П. — Деление довольно упрощенное. И что вы называете «обывательством»?
О. — Не «обывательщину», во всяком случае. Я беру понятие обывательства с двух сторон. Внешне — это известная прослойка, толща, без которой не мыслится ни одна страна. Внутренно же обыватель есть промежуточное между интеллигенцией и народом. В некотором смысле обыватель — потенциальный интеллигент.
П. — Если держаться ваших широких скобок, то, пожалуй, вы правы: этот элемент в эмиграции налицо.
О. — Прибавьте сюда всю массу повоенной молодежи. Она, в общем, несомненно «обывательская», т. е. текучая, безвидная, — с потенцией принять тот или другой вид.
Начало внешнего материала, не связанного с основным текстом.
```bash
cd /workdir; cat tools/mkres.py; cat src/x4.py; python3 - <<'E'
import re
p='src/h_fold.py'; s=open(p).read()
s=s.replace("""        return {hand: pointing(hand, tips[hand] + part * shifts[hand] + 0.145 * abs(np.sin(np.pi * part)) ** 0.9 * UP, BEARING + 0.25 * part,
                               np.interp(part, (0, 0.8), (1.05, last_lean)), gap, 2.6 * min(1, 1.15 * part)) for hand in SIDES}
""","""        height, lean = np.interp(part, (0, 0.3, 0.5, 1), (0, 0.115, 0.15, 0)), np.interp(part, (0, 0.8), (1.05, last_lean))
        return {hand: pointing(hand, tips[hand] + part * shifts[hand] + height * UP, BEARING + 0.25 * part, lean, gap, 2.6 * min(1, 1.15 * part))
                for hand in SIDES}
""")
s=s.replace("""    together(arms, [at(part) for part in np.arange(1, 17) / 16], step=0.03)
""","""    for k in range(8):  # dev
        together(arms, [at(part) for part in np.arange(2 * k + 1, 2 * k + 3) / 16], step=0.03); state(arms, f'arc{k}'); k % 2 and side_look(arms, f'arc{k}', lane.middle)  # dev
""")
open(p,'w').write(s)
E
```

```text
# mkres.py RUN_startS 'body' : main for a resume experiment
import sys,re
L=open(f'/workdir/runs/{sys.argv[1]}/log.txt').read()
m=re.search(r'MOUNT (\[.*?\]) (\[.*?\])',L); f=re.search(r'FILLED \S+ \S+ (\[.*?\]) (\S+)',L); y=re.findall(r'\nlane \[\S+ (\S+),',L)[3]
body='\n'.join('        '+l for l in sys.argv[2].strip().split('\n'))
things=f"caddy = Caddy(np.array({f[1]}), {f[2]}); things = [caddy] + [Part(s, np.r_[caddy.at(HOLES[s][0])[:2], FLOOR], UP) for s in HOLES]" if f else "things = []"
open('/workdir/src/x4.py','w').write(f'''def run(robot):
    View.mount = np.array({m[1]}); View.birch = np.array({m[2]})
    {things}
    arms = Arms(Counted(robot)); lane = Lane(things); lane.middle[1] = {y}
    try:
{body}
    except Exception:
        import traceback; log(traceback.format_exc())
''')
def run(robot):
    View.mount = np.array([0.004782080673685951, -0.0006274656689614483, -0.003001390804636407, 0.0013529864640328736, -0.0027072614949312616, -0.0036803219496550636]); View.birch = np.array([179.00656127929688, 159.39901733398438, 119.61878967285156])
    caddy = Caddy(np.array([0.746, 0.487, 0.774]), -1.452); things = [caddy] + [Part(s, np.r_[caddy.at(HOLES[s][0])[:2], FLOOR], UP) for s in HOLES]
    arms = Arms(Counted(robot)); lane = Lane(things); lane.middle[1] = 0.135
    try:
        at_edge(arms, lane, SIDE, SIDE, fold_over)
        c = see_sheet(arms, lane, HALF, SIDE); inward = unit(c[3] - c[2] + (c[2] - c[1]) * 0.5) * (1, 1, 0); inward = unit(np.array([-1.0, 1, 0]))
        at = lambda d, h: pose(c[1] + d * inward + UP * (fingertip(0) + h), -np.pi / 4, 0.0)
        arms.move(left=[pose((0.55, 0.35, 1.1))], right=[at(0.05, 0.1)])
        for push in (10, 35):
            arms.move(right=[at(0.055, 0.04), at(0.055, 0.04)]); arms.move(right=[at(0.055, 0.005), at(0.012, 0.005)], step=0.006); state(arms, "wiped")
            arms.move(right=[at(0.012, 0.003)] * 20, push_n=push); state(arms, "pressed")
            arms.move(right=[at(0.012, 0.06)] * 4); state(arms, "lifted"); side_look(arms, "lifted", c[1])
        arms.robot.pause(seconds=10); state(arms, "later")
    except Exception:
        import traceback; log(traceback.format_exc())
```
П. — Но не случайность ли эта, как вы ее называете, «обывательская» эмиграция? Что ее толкнуло сюда? Стечение обстоятельств, разор русской жизни… Обыватель — эмигрант не осмысленный…
О. — Да, именно не осмысленный. А все же, в большинстве случаев, настоящий эмигрант. Он внеполитичен; ему бы теперь, после семи лет здешних бедствий (а для среднего обывателя и для молодежи они неописуемы) всеми правдами и неправдами, скопом, тянуться домой… Однако этого не происходит. Не голый, видно, разор, и не голая «политика», — теперешняя Россия. Обывательство инстинктом чувствует то, что интеллигенция более или менее знает. И не находите ли вы, что у этой последней, у серединного слоя эмиграции, есть по отношению к «обывательству» свои прямые обязанности?
П. — Я нахожу, прежде всего, что вы слишком обобщаете ваш «серединный слой».
О. — Интеллигенцию? Нет, русская интеллигенция очень может быть взята как некое целое. Недаром ее называли то русской «совестью», то «разумом», а иные даже видели в ней особый «орден». У нее общие качества и недостатки, общие задачи и, конечно, есть общие обязанности. Насущные, по времени и месту, дела. У интеллигенции нашей за границей такое обязательное дело имеется — в отношении эмиграции обывательской.